Tim and I arrive at the hospital at 7:20 and make our way to DOSA (Day of Surgery Admissions) on Level 2. I complete the bits of paperwork still outstanding, pay the excess fee, tie a name tag onto my bag and am invited to take a seat in the waiting area. It’s already filling up – mostly women, mostly older than me, mostly with female companions, mostly looking as though they’re trying hard to keep calm.

My name is called and Tim and I follow Wendy into the next waiting area. Wendy propels me into a cubicle, lays out knickers (the comfiest ones I’ve ever worn), socks (orange with non-slip dots), a gown (the opening at the back please), a dressing gown and a large brown paper bag to put my own clothes and shoes into.
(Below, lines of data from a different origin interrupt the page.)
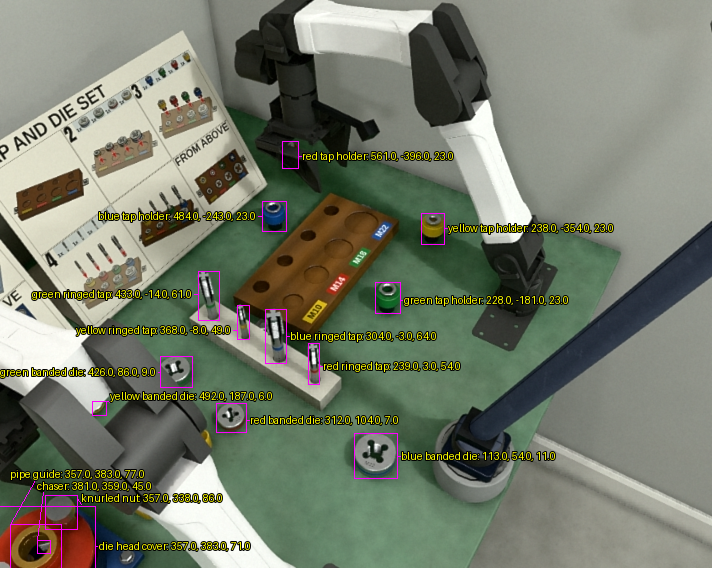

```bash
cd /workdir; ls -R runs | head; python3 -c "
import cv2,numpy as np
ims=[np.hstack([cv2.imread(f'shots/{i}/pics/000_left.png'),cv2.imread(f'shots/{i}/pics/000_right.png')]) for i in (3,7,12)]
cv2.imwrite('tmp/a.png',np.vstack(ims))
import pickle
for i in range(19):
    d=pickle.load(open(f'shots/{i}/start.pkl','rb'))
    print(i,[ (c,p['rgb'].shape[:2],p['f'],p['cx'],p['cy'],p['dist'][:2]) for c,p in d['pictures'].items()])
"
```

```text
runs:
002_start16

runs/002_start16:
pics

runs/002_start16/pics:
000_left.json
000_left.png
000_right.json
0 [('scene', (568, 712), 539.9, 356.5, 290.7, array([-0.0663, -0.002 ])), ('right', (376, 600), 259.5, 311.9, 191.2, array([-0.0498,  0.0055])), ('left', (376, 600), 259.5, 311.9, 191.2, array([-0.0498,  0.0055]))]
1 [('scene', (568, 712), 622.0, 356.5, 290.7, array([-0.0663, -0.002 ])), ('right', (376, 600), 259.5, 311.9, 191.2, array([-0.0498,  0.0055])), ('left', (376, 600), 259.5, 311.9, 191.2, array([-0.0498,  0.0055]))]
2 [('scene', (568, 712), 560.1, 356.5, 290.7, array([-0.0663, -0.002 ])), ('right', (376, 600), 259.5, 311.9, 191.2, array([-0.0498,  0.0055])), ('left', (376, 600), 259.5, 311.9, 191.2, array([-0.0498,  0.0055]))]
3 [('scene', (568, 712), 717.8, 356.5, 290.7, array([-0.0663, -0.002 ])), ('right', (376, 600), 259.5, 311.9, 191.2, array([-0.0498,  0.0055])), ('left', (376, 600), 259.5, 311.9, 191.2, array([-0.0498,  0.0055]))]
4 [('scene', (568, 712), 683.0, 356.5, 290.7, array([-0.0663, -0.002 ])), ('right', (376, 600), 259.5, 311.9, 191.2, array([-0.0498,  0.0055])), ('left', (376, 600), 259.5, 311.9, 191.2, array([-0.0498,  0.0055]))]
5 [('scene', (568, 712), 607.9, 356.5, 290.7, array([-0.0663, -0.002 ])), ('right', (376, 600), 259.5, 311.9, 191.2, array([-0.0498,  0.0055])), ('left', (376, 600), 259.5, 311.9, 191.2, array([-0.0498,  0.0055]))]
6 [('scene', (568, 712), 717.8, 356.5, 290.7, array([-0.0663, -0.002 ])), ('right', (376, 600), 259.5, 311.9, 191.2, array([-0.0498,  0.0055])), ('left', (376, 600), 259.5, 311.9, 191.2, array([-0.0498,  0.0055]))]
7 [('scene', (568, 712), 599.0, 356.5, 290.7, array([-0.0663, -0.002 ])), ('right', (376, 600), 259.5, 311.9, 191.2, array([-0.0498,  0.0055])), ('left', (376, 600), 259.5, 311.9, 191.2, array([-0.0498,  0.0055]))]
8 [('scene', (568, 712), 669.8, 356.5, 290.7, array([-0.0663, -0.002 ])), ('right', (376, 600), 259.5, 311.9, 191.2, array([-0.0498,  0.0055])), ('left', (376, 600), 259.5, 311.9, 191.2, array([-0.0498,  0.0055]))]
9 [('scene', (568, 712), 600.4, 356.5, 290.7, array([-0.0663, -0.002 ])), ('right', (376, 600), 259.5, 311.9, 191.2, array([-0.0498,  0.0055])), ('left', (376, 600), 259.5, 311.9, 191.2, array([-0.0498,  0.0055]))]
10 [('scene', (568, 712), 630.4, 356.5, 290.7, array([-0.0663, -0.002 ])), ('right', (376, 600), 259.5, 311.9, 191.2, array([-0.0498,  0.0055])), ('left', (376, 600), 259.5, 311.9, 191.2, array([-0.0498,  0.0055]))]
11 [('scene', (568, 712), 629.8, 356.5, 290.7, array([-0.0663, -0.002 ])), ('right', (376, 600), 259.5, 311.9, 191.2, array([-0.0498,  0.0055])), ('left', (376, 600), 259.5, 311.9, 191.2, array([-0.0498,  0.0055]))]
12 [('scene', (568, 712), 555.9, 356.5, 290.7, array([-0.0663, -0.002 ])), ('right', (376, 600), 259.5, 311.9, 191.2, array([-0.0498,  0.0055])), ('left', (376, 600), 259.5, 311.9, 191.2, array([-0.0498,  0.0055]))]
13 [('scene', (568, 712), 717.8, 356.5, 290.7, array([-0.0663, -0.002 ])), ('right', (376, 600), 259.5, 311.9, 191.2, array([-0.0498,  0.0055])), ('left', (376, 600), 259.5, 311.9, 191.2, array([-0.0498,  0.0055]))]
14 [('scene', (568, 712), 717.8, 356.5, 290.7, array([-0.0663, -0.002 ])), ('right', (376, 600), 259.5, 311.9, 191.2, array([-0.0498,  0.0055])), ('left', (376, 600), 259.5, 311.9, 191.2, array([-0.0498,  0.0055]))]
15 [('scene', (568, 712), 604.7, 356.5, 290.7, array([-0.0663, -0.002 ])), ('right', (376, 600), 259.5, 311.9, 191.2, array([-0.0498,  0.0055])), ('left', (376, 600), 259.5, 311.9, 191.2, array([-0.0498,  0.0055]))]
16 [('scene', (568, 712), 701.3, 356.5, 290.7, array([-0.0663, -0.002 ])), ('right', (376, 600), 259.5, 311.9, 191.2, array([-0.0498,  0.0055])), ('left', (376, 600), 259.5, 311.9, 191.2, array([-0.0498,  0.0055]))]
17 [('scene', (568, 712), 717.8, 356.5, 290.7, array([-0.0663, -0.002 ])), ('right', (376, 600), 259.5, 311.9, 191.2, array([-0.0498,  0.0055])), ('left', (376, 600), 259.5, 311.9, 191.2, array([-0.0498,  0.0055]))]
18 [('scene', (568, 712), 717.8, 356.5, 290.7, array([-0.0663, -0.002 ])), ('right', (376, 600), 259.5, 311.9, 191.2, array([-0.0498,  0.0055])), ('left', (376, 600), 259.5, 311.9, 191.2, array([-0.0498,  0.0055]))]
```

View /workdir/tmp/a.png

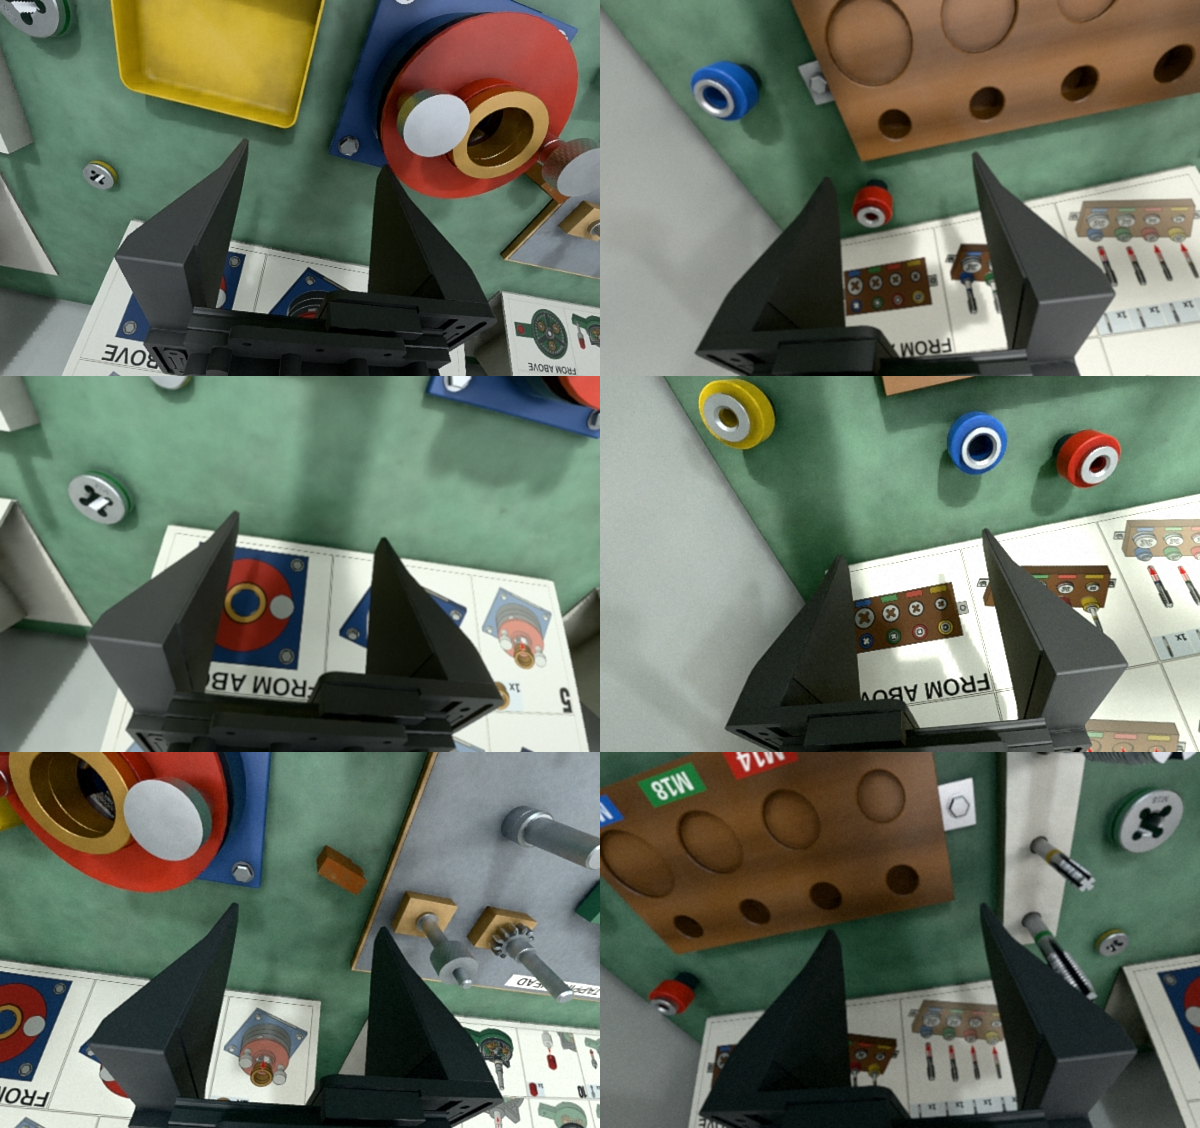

I change and Wendy puts my bag into a locker indicating there’ll be a bit more of a wait. A young pharmacist comes to ask about my medications and I feel a bit out of place as all the others waiting for surgery are handing over boxes and boxes of medications and I have none to mention, apart from Vitamin D says Tim, three each day (I am very deficient!).

Wendy returns and we follow her into an office where I mostly answer ‘no’ to her questions: diabetes? blood pressure? heart problems? stroke? liver disease? on and on …

She rolls white compression tights up my legs to my knees, wraps some tape around my wedding ring, puts a name tag on my glasses and assures me it won’t be too much longer. We head back to the waiting area and before too long Maria calls my name, suggests a visit to the loo, then leads us to a bed in a curtained cubicle.

Maria wraps stiff white ‘sequentials’ around my legs and hooks them up to a machine. They fill with air and massage my legs – one leg at a time – helping to prevent DVT. She also puts a bear hug blanket on me and hooks up the machine so it blows warm air over me. It’s good for keeping veins open and so is useful for surgery. She puts a white hat on me – the type worn in the food industry – and my outfit is complete.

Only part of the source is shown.